Posted: 06 Oct 2012 06:00 AM PDT

Thank you. And I feel like this whole evening has been very amazing to me. I feel it's sort of like the Vimalakirti Sutra, an ancient work from ancient India in which the Buddha appears at the beginning and a whole bunch of people come to see him from the biggest city in the area, Vaishali, and they bring some sort of jeweled parasols to make an offering to him. All the young people, actually, from the city. The old fogeys don't come because they're mad at Buddha, because when he came to their city he accepted — he always accepts the first invitation that comes to him, from whoever it is, and the local geisha, a movie-star sort of person, raced the elders of the city in a chariot and invited him first.

So he was hanging out with the movie star, and of course they were grumbling: "He's supposed to be religious and all this. What's he doing over there at Amrapali's house with all his 500 monks," and so on. They were all grumbling, and so they boycotted him. They wouldn't go listen to him. But the young people all came. And they brought this kind of a jeweled parasol, and they put it on the ground. And as soon as they had laid all these, all their big stack of these jeweled parasols that they used to carry in ancient India, he performed a kind of special effect which made it into a giant planetarium, the wonder of the universe. Everyone looked in that, and they saw in there the total interconnectedness of all life in all universes.

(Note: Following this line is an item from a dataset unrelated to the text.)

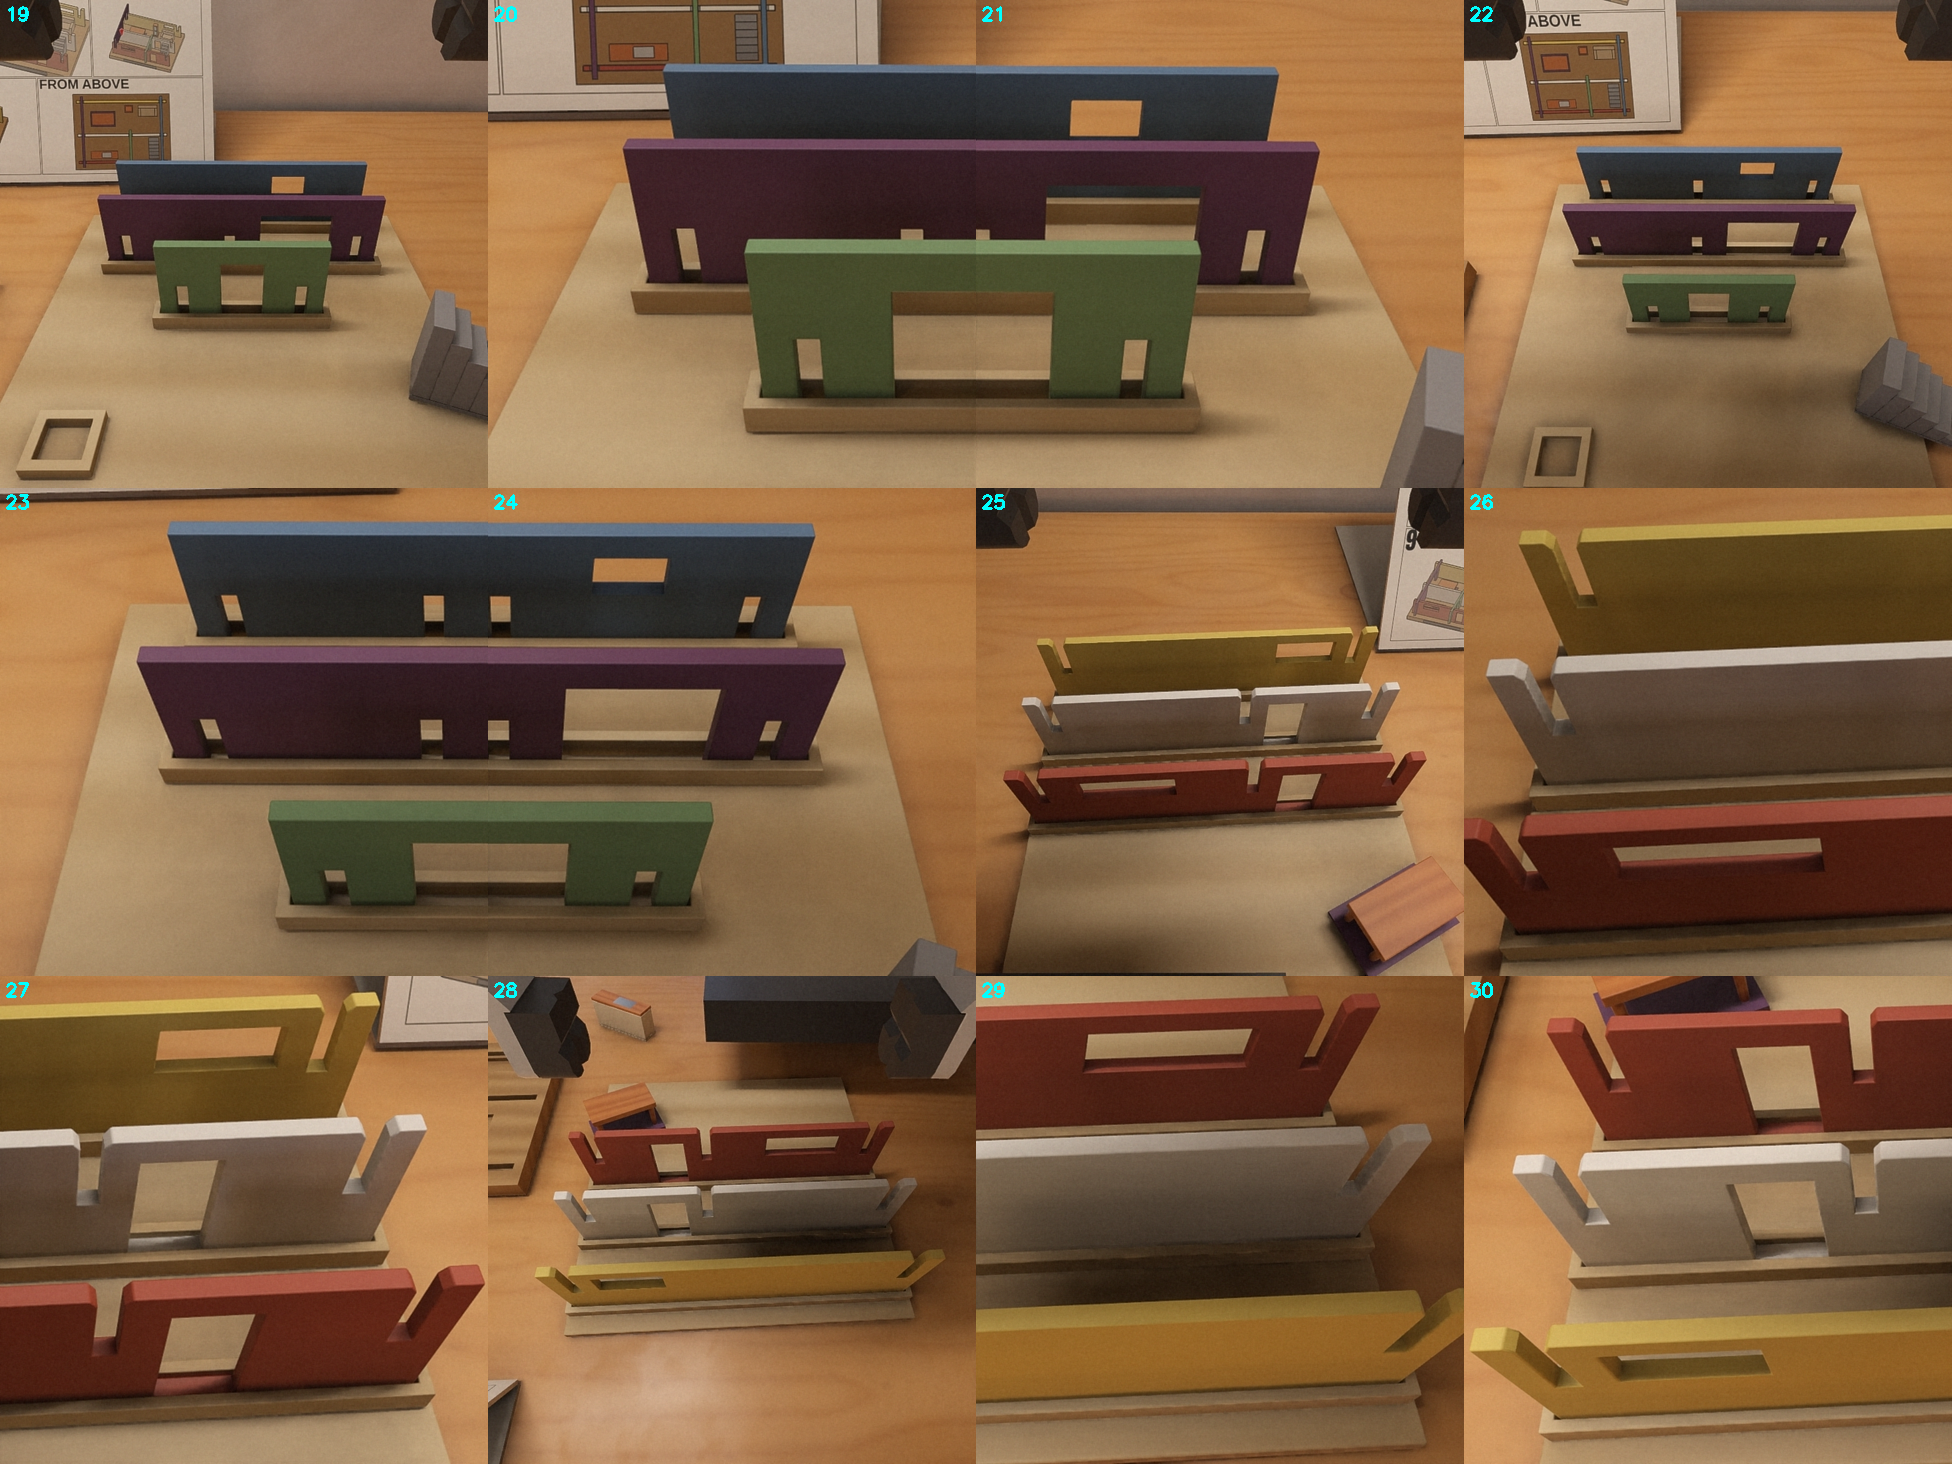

And of course, in the Buddhist cosmos there are millions and billions of planets with human life on it, and enlightened beings can see the life on all the other planets. So they don't — when they look out and they see those lights that you showed in the sky — they don't just see sort of pieces of matter burning or rocks or flames or gases exploding. They actually see landscapes and human beings and gods and dragons and serpent beings and goddesses and things like that.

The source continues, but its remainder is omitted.